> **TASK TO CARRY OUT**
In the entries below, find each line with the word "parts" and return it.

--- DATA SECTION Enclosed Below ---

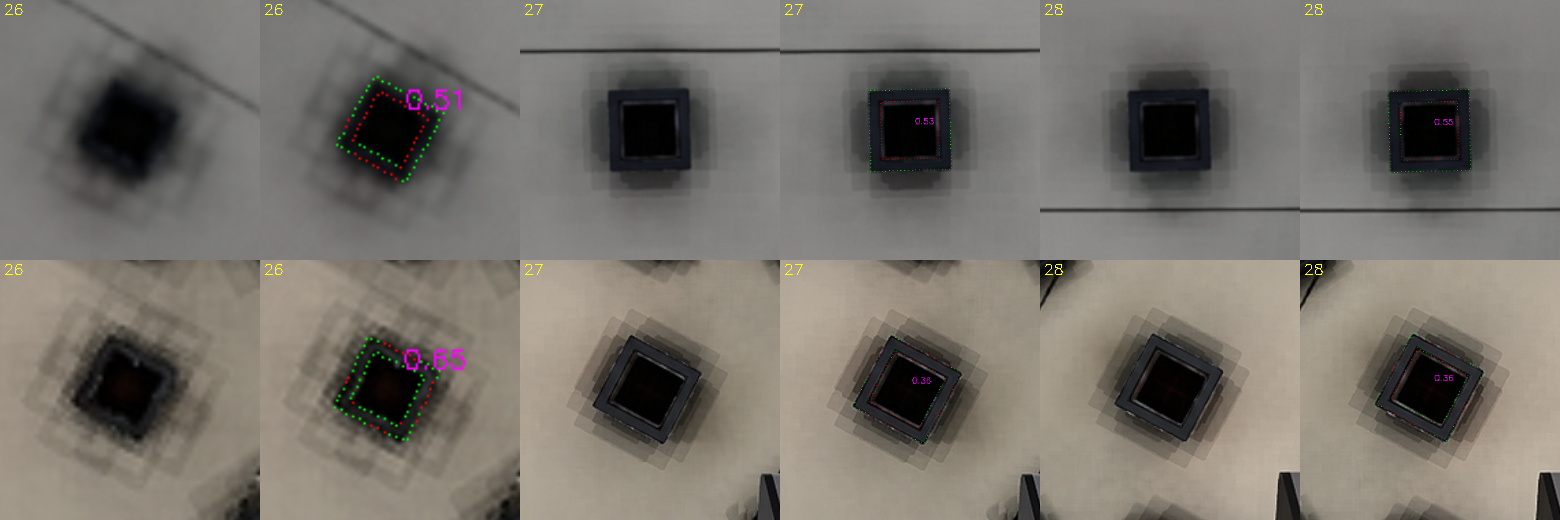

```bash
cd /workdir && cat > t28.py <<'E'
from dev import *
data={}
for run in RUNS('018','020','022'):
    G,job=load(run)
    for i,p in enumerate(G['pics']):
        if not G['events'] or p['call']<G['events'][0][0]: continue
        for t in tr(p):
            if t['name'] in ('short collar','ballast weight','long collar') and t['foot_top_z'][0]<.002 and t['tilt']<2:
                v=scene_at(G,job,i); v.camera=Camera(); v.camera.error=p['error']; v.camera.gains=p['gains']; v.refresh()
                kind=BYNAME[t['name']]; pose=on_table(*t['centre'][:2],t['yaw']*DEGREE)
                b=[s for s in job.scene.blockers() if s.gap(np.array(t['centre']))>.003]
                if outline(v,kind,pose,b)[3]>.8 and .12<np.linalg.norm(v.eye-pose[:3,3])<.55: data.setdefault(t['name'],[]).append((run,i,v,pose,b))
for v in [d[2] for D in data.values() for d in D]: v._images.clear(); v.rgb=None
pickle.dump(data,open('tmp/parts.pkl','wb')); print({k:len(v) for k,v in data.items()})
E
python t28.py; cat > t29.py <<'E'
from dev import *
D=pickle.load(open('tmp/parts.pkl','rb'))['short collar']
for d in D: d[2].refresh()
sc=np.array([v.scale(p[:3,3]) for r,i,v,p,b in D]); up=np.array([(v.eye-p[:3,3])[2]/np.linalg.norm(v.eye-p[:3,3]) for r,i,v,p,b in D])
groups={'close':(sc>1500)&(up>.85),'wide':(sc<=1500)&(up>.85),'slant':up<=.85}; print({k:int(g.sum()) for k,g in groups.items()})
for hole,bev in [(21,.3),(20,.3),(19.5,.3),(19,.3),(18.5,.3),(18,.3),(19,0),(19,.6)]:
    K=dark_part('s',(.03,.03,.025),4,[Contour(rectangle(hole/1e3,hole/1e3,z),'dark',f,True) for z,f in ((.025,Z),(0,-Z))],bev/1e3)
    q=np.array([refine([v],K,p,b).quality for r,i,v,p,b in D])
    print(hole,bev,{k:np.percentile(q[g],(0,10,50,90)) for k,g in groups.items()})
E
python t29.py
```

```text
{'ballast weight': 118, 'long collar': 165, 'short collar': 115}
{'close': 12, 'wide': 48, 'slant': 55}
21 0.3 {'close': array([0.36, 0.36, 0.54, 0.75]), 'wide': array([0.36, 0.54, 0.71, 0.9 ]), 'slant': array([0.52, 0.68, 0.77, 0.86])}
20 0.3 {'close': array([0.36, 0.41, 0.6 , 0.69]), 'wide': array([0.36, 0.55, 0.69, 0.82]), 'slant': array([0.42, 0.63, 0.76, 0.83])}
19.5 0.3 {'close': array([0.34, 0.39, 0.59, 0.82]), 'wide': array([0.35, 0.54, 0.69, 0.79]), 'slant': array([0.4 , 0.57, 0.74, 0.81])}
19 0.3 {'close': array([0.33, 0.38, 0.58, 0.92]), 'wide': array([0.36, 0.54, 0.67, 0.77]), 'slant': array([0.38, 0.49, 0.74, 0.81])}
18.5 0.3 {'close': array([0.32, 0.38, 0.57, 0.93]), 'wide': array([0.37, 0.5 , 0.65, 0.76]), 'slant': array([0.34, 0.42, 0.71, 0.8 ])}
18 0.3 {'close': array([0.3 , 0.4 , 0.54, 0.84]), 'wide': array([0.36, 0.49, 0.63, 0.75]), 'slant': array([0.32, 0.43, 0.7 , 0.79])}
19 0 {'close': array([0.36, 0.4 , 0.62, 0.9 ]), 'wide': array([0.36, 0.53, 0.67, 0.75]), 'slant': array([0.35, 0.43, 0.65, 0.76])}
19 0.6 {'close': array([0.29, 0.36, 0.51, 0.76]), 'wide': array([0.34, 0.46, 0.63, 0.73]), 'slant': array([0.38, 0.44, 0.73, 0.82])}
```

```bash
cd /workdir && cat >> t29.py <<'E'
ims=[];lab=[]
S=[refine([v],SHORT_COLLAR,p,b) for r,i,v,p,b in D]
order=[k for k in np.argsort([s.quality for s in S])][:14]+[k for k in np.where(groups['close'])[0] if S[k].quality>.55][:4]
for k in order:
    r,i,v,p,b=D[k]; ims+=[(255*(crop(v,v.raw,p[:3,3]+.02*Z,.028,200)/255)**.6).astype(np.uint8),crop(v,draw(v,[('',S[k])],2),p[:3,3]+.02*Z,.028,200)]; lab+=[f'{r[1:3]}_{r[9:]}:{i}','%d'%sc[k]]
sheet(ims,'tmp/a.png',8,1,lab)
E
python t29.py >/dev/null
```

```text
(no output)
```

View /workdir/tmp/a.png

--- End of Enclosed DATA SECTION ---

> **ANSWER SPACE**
pickle.dump(data,open('tmp/parts.pkl','wb')); print({k:len(v) for k,v in data.items()})
D=pickle.load(open('tmp/parts.pkl','rb'))['short collar']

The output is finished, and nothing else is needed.